Doug was a radical free-thinker, a wild long-haired freak genius who had been offered jobs with think-tanks from IBM to the Pentagon, but turned them all down because he was most interested in traveling at that time. He had been around more than anyone we knew--Africa, India, Europe, South America. He had written several articles in the Whole Earth Catalog. He had organized Anti-Nuclear demonstrations for Greenpeace. He was blazingly intelligent and crazy and funny, totally charismatic and charming, a classic Cool guy. Sally Wielson was just as intelligent as Doug in her own way. And when she smiled and talked you forgot to think of her as a Playboy-babe. If anything, the 4 years since her sexy layout had given her a mature quality of beauty that she hadn't had back then. There was nothing artificial about her; no make-up, no Hollywood hair, no silicon or bra; she didn't need those things--and no artificial attitudes either, she was a natural wonder. A lot like Elaine. A stunning couple, you had to like them. Elaine certainly did, and so did I. They were about our ages, they even had a kid Adam's age, so we all hit it off immediately--just as Doug had predicted--as best friends. Melly became especially important to Adam. He had seemed content enough around Elaine and me and scientists and other adults, but what children really want is the company of other children.

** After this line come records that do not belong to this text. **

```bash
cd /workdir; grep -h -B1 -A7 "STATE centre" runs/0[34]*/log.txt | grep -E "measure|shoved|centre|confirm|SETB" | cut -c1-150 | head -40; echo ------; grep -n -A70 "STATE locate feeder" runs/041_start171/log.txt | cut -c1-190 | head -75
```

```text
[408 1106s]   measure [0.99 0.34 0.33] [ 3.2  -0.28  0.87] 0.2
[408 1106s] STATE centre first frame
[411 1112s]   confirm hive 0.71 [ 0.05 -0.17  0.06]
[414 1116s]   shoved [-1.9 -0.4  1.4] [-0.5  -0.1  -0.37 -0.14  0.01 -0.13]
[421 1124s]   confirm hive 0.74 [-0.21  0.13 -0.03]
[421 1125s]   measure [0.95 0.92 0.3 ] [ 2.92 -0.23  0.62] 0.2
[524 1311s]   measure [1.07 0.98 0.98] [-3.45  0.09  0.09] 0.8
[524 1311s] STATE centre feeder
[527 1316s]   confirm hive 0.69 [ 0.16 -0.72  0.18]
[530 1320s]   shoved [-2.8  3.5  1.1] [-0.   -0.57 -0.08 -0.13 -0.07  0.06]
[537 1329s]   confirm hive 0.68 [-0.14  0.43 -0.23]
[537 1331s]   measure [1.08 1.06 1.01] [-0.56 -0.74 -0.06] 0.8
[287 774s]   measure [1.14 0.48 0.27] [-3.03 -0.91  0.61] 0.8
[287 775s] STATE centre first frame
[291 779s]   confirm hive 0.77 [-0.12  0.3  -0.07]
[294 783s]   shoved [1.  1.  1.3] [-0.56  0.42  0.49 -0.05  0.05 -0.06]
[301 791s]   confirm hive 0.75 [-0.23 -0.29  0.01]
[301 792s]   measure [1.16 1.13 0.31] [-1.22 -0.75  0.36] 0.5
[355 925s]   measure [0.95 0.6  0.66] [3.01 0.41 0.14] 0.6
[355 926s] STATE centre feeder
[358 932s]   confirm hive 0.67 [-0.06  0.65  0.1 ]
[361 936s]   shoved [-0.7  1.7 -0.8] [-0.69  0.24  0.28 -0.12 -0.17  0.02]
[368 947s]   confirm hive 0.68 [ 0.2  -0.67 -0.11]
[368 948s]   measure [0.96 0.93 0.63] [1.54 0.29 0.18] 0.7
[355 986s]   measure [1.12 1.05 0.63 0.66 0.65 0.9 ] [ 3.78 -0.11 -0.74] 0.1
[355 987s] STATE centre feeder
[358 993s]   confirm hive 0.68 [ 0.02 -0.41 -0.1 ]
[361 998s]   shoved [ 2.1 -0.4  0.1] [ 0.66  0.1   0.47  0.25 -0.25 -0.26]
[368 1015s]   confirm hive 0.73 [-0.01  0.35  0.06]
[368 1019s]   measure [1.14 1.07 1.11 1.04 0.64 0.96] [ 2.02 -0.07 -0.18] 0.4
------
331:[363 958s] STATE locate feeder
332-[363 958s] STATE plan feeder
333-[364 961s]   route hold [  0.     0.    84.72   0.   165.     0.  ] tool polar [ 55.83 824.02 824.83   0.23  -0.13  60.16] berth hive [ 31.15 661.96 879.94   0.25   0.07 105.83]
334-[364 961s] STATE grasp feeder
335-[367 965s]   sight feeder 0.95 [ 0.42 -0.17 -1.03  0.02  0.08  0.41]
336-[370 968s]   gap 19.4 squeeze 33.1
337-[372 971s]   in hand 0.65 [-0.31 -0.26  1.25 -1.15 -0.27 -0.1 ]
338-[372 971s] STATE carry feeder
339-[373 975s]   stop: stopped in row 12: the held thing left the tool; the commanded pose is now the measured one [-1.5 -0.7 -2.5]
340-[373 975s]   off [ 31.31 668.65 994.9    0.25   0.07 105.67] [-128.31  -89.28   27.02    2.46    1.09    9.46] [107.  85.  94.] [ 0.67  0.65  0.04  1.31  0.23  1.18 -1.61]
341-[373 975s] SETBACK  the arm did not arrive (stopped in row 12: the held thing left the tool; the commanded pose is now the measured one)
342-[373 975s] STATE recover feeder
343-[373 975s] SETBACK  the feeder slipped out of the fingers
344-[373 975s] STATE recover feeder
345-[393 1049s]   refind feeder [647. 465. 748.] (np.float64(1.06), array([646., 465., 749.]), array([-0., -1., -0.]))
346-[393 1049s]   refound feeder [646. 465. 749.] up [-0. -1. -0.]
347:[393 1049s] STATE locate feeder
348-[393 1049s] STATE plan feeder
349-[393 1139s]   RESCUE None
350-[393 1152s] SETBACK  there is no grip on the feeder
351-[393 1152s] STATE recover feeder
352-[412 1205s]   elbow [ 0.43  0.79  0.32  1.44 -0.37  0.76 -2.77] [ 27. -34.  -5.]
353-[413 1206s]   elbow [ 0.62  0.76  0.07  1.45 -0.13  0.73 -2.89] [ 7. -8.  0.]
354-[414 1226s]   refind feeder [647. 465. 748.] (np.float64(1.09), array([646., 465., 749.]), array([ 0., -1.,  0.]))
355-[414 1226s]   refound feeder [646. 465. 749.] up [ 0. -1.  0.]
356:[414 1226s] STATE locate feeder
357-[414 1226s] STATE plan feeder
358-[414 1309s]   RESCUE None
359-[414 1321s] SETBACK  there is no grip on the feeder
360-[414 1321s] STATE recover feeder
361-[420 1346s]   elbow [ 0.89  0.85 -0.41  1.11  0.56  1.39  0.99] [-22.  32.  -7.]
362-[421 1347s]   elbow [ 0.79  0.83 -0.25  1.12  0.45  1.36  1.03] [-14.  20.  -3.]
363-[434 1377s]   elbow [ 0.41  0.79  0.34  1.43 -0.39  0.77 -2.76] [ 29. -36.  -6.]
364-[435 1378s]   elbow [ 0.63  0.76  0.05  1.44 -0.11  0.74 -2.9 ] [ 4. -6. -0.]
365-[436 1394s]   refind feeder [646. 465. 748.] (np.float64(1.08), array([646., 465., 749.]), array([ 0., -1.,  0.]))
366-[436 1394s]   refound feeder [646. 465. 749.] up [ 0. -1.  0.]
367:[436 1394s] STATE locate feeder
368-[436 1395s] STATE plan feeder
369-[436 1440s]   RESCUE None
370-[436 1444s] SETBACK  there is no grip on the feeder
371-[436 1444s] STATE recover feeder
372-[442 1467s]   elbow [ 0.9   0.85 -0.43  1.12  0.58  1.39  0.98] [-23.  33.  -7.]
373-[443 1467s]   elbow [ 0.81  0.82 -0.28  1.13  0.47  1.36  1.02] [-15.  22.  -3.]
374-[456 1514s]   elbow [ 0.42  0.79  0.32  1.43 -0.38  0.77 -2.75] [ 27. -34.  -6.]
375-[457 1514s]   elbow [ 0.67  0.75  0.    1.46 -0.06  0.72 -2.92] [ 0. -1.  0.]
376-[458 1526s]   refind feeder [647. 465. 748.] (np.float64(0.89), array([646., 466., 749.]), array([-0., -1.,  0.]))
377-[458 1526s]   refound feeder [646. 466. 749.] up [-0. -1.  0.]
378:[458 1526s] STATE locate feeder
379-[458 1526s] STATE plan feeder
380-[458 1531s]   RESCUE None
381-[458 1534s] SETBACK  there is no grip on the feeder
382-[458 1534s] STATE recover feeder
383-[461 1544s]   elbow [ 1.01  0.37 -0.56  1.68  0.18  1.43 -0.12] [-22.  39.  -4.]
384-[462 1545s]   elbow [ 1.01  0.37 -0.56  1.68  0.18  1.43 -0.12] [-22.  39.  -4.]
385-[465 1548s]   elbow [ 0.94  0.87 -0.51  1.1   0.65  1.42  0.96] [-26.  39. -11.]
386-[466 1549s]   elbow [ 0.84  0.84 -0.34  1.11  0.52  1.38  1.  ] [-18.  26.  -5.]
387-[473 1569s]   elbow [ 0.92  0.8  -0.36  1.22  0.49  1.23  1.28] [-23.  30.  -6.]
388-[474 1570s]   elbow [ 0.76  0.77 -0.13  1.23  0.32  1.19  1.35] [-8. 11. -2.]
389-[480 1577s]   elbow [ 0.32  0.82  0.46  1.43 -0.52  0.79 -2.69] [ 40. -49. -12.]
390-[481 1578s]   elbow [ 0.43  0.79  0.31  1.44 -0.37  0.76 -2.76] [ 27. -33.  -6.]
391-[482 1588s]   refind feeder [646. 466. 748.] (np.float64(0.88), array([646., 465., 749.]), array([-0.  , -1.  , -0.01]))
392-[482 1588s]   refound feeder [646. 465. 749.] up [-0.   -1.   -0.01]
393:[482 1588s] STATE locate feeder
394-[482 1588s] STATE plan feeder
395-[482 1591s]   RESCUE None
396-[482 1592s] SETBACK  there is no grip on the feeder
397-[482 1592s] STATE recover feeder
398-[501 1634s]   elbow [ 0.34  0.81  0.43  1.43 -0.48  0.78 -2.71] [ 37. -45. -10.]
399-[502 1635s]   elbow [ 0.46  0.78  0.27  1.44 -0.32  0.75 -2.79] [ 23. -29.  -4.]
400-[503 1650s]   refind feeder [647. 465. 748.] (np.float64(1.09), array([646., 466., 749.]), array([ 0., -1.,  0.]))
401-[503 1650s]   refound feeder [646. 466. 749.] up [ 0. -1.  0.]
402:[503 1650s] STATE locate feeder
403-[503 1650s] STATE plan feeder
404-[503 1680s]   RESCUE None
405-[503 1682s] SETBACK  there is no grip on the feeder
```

We liked the Wielsons and they liked us, so it was definitely not all research and academics between us. It was summer when they came, so we took them out to our favorite local summer scene at Naked Lake. Dave the Hippie Mailman had introduced us to the lake: a semi- secret nude beach hidden out in the woods near Sultan, down unmarked logging trails, between hills, behind walls of trees, isolated, invisible out there unless you knew where to look. There were no houses, no asphalt roads or signs. To find it you had to be lost, or someone had to take you there. Naked Lake was private property, owned by a logging company who allowed us to use it and therefore not a public beach, so there was no problem with any authorities about nudity. Sometimes a cop or two did come out there, if they could think of some excuse, but only to look at naked girls. There was a cadre of regulars who came almost every day in the summer, most of them very nice people, socially aware and well-behaved, careful of nature and a lot of fun to be with. The main activities were swimming, sunbathing and picnicking on the dock, swinging on the rope, drinking beer and smoking pot. Doug and Sally blended right into the group and became regulars too. We all had fun: Adam and Melly played in the water, I ogled Sally, Doug ogled Elaine and everybody flirted outrageously. "When do we get to swap wives?" we joked. "Hey guys, whenever you're ready," the girls countered.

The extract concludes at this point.